I won’t describe the paintings here, only touch upon what stands out to me. Today, the first thing I note are the veins in the leg of Saul’s assistant. Though, wait, is he still Saul, or is he Paul now, or is he some nonentity in between? I’ll call him Saul/Paul from now on. If he’s Saul, he’s not the same Saul who was riding on the horse to Damascus. And if he’s Paul, he’s wearing Saul’s clothes. So. Saul/Paul.
The veins in the calves of this man, leading the horse out of the way, suggest that it takes blood to stand on earth. They remind me of the calves of a man I saw in Hawaii. I remember thinking very clearly, “That man is going to die.” Not soon or anything. Just that he absolutely was going to die one day. It was his legs that betrayed him. He was one of those white men who shave their legs for some reason and wear baggy shorts and his calves were very pale and he was definitely going to die.
This man, the man leading the horse way, hasn’t been struck down yet — the man he serves has. Perhaps this man with the calves will never be struck down, until the day he dies. Saul/Paul has been struck down before death. There is much talk about being reborn; there is less talk about how, to be reborn, one also has to die twice. I think he’s not quite Saul and not quite Paul because he has died but is yet to get up.
All the trappings of his old life have fallen away. The feathered helmet seems almost to have flown off his head. His sword, too, is fallen. Unarmed, unhelmeted, he lies exposed beneath the lifted hoof of the horse he was just on and is now under. He is at once vulnerable and invulnerable — we both fear for him and know, already, his future. The story doesn’t say, “A man named Saul was riding to Damascus one day to kill some Christians when, struck by the sudden presence of God, he fell off his horse and was trampled to death by his horse.” But in the timeless moment of the painting, he is forever under the hoof, raised like a nearer, crueler god. To really read the painting, without filling in the rest of the story, is to fear for one who himself seems fearless. Not because he is courageous, but because he is not himself.
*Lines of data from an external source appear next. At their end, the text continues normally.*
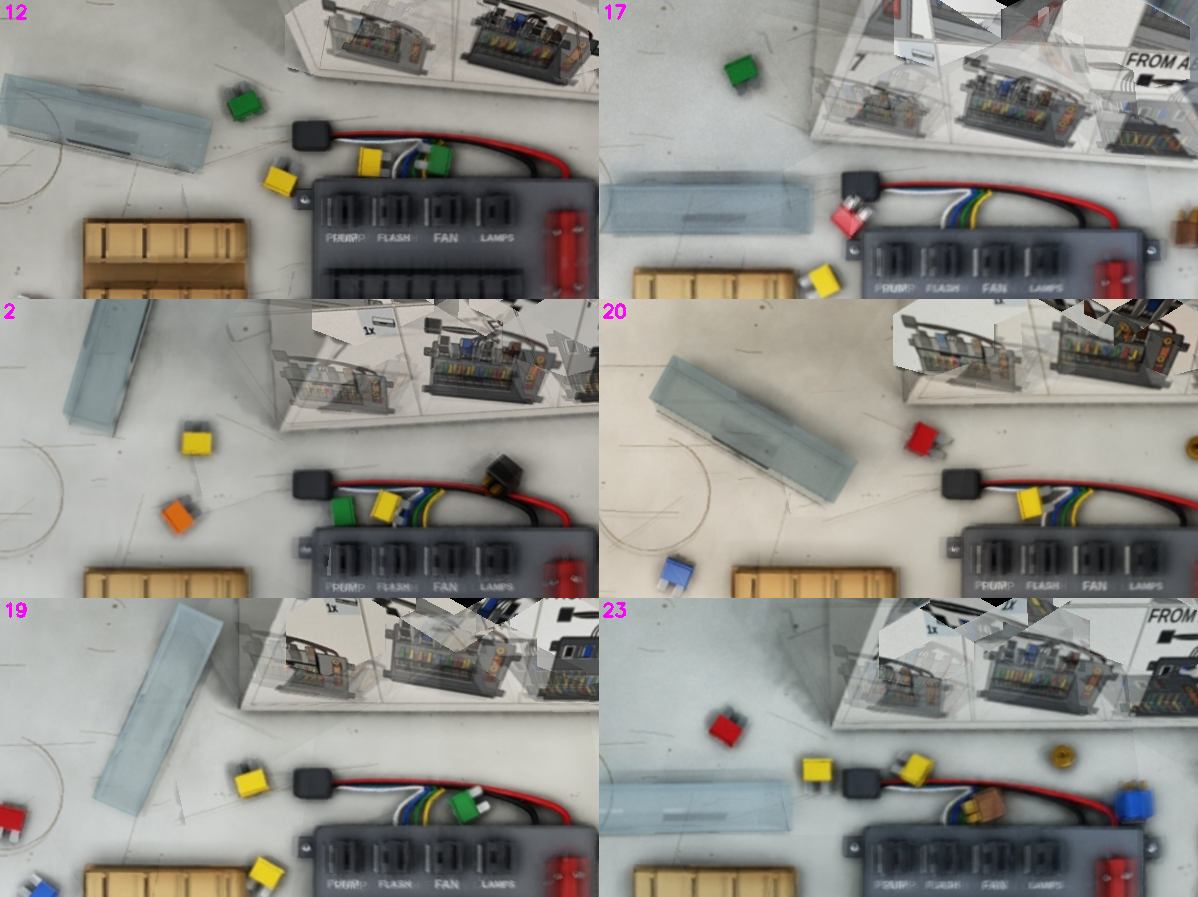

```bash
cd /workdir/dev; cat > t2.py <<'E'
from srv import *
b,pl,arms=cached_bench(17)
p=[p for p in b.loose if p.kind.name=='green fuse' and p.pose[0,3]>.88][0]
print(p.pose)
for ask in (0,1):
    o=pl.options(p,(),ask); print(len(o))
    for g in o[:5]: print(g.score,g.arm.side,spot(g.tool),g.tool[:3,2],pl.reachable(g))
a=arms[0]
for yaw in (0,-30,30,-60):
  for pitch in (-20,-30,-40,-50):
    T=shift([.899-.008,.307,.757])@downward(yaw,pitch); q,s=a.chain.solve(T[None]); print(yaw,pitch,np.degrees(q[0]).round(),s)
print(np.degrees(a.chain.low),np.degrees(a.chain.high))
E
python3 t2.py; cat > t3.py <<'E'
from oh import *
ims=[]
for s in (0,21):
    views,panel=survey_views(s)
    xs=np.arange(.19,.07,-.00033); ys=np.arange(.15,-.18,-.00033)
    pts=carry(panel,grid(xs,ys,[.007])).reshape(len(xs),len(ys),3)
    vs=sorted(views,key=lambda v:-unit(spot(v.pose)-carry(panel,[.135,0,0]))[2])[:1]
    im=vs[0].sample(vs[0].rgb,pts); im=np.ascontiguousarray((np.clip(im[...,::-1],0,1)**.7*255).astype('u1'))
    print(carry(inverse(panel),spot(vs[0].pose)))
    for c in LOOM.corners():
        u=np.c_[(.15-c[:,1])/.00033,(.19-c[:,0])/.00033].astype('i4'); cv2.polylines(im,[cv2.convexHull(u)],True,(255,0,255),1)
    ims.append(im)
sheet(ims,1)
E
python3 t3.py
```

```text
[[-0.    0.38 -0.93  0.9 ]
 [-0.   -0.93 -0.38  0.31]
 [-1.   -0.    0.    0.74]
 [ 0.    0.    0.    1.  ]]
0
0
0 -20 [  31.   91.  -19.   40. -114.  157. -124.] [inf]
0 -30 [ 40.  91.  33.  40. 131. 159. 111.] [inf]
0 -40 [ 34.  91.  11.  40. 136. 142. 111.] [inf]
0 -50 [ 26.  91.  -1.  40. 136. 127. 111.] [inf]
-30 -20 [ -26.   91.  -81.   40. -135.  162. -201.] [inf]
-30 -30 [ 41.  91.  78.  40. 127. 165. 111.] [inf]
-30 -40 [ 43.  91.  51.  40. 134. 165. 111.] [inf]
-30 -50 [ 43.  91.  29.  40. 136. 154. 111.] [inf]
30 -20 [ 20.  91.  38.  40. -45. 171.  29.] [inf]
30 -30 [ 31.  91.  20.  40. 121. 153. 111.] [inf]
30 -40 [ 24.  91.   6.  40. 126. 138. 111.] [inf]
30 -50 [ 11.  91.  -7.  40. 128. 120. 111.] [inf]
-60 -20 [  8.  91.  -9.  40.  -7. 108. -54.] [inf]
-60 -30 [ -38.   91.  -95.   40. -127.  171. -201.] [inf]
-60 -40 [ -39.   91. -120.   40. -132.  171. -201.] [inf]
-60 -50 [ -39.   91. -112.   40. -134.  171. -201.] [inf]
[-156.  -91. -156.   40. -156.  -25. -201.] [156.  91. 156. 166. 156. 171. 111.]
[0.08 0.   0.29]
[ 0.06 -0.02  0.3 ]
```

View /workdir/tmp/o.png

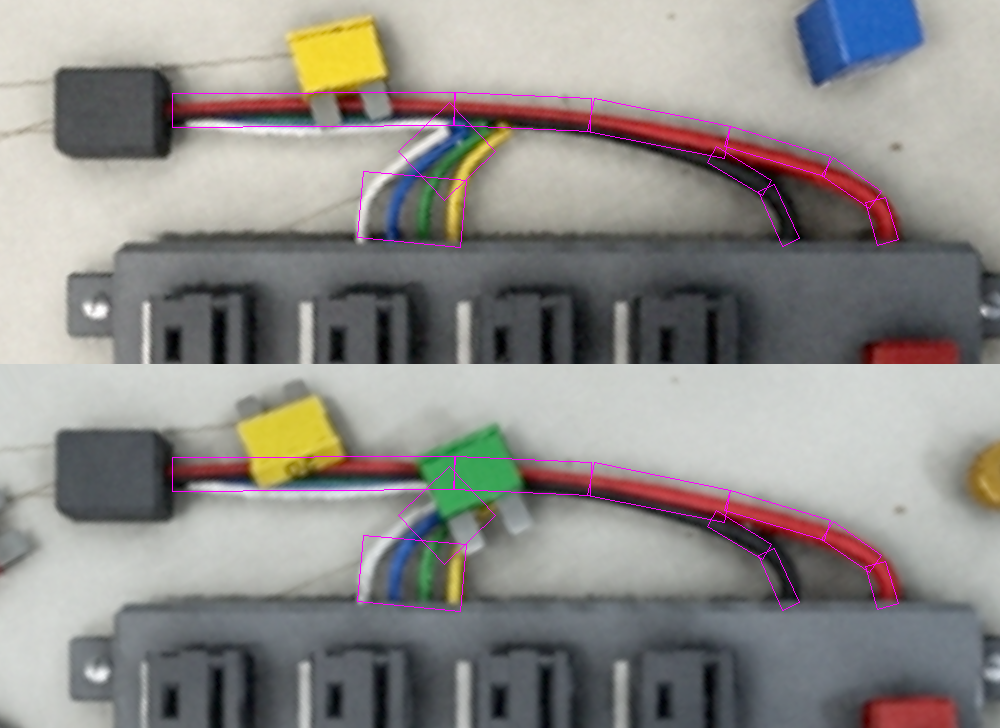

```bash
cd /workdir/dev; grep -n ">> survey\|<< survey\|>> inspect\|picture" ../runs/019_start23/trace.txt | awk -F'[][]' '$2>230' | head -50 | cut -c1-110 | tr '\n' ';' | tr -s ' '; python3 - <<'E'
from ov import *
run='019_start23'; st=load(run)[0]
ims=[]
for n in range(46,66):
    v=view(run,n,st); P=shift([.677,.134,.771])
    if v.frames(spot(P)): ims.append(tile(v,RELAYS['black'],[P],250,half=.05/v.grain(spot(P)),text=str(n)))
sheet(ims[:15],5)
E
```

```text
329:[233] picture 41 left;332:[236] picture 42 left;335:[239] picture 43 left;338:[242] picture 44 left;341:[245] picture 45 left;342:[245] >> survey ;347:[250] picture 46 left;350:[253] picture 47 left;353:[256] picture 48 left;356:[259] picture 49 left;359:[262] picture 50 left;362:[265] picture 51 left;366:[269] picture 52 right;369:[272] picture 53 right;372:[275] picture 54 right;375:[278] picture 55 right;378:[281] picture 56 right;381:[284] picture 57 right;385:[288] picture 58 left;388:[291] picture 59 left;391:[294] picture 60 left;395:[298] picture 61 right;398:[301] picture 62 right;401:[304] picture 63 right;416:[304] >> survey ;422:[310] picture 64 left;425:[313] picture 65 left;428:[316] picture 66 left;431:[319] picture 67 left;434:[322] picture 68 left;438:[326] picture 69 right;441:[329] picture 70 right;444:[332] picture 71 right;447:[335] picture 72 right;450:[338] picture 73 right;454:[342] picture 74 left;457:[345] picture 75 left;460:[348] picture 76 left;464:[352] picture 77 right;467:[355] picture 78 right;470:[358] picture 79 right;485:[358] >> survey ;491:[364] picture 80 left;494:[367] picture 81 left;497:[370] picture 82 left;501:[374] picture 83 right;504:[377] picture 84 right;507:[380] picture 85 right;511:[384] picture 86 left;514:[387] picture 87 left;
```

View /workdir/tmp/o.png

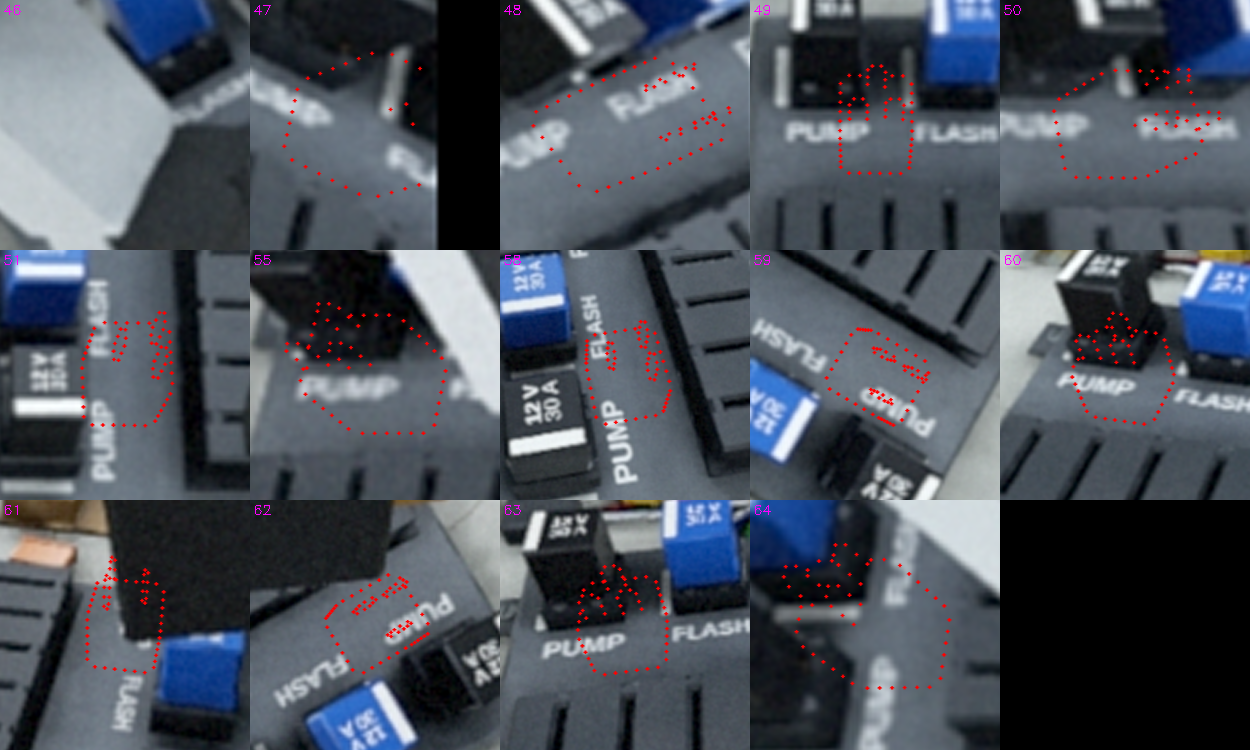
His eyes are closed not in expectation of any earthly blow. Myriad are the reasons we close our eyes. Because we’re tired. Because a horse is about to step on our face. Because we’re dead. But none of those reasons quite apply here. His eyes aren’t closed because of the light that seems to radiate down from the upper right corner of the painting. Nor are they closed because of the raised hoof. He’s not asleep. He’s not dead. One might guess that he’s praying. Hence the raised arms. I don’t think so. I think he has closed his eyes because there is nothing to see here.
The horse is awkwardly shortened — there is somehow too much horse for the frame, and yet Caravaggio wanted to get the whole horse in. The horse itself seems both aware and not — ridden before by Saul for a definite purpose, this is a moment of great change for the horse, as well. From being ridden to being led. A whole story could be written about this horse. I’m reminded of an awful novel written from the perspective of Robert E. Lee’s horse, Traveler. I never actually read it. Maybe it isn’t awful. Maybe the only way to understand war is through the eyes of a warhorse.
Like Saul/Paul, the horse is naked now, too, its back bare of its rider. It must be led away. It must know that what is underneath it now is not mere world but one who has fallen. Its master has been mastered. Suddenly, servant and horse serve no purpose. For them, too, everything has changed.
Christ claimed to have overcome the world. Saul has been overcome. He must begin anew, not on his horse’s back, but on his own. How often in life do we find ourselves sprawled beneath that which we believed ourselves masters of?